Другие ежи дружно забарабанили топорами по своим щитам и заорали, стараясь перекричать друг друга:
— Хо-хо-хо, наш барон дело говорит!
— Смахнуть кролику голову!
Вперед пробилась маленькая жилистая ежиха. Она выхватила топор из лапы барона, ловко взмахнула им и оттяпала кусок одной из игл на голове вождя. Она вопила слабее остальных ежей резким, высоким голосом:
— Высунь уши из-под игл и послушай, что тебе пытается сказать кролик!
Барон сразу успокоился. Воткнув в рот отрубленный ежихой кусок иглы, он стал жевать его, как зубочистку.
— Мирклворт, ты меня позоришь перед моими воинами…— Он пригнулся, потому что ежиха снова взмахнула топором.
— Я тебя позорю? Ты сам себя позоришь каждый раз, как только начнешь «держать слово»! — Она повернулась к зайцу и зашептала: — Тебе слово. Только ори погромче, как только сможешь. Тогда они услышат, даже кролика.
Заяц завопил изо всей мочи. К его удивлению, толпа ежей затихла и прислушалась.
— Я — заяц, слышите, заяц, во! Эти белки — мои друзья! Они не мучили меня, а лечили, вот и все! Не надо никого рубить в фарш, ребята, во как!
Чтобы переорать зайца, барон зыкнул так, что у косого заложило уши.
— Что ж ты сразу не сказал просто и ясно, чтобы не было всей этой неразберихи?
Мирклворт, жена барона, еще разок взмахнула топором и отрубила конец еще одной иглы.
— Потому что ты ему не дал рта раскрыть, муравьиная голова!
Барон мрачно подобрал и эту иглу, тоже сунув ее в рот, рядом с первой. Ежиха вытащила у него иглы изо рта и бросила наземь:
— Прекрати, Драко. Ты себя так целиком съешь. При гласи лучше всех на мешанку из смородины со сливами.
Белки с зайцем с радостью приняли приглашение. Все устремились за бароном, но старый заяц, поняв, кто здесь задает тон, элегантной, хотя и еще нетвердою походкой направился к ежихе.
— Позвольте сопроводить вас, сударыня. Прелестная ежиха не должна шествовать в одиночку.
Племя барона Драко было известно как Ералаш. Жили они в полной неразберихе, лагерь был временным. Но угощение оказалось первоклассным. Гости сидели рядком на давно упавшем гнилом стволе вяза и зачерпывали из объемистых мисок смесь, щедро политую сладким кленовым сиропом.

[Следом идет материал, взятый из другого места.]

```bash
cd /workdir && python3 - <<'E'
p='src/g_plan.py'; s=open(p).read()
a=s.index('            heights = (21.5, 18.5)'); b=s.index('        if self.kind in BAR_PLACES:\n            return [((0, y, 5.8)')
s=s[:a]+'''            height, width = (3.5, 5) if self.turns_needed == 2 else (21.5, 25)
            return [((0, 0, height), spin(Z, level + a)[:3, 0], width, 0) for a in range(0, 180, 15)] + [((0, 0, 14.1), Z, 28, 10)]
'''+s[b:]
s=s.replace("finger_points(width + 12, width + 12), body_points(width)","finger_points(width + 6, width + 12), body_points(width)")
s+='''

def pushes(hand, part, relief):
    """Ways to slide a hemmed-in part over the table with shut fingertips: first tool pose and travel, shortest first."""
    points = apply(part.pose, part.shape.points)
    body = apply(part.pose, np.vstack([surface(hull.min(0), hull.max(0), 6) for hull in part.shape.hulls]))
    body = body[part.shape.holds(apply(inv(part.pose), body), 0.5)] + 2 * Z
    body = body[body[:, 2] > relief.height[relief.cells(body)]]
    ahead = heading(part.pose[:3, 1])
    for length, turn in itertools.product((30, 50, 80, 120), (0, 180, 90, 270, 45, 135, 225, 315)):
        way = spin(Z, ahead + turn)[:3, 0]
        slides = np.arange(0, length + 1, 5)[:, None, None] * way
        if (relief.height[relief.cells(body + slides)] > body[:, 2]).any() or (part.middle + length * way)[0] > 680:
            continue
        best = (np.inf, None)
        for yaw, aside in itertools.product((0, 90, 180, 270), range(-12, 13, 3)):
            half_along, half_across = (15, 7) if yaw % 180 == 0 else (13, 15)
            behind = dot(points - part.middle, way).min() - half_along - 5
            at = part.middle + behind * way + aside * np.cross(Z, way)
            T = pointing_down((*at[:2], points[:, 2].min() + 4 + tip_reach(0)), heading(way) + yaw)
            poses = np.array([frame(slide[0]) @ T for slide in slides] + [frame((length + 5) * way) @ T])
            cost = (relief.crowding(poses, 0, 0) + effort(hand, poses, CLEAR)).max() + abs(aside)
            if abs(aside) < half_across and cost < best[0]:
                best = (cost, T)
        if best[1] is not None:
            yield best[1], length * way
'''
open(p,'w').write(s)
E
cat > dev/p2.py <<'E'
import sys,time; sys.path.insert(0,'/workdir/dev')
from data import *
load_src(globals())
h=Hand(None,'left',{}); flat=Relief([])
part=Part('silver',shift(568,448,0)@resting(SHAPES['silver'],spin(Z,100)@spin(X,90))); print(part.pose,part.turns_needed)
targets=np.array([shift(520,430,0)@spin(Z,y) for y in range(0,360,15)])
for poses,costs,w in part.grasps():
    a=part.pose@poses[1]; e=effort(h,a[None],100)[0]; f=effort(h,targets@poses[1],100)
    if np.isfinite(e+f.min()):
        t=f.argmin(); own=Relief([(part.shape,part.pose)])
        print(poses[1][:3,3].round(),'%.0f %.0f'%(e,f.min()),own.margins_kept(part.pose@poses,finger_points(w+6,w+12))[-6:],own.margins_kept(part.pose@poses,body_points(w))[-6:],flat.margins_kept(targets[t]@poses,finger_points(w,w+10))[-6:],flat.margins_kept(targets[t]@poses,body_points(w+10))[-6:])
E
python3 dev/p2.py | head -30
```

— Вы должны нас извинить, — мимоходом заметила Мирклворт, — лагерь наш немного неряшлив. Конечно, у нас не всегда так, правда, Драко?
Барон облизнулся и фыркнул:
— Надеюсь, надеюсь… хотя, между друзьями, небольшой кавардак — это пустяк.
Юкка подвинулась, чтобы уступить дорогу жуку, выбирающемуся из бревна, на котором сидели гости.
— М-да, совсем небольшой. Лагерь их выглядит как поле боя посреди мусорной свалки, — едва слышно заметила она сидевшему с ней рядом зайцу.
Везде валялись отрубленные иглы, разбитые миски, объедки, очистки и всякая всячина, о которой даже упоминать не хочется. Резвый кашлянул и завел беседу, чтобы кто-нибудь не обратил внимания на замечание Юкки.
— Гм… Значит, вы здесь лишь временно?
Мирклворт пожухлым щавелевым листом смахнула крошки и капли с подола и с аппетитом сжевала этот лист.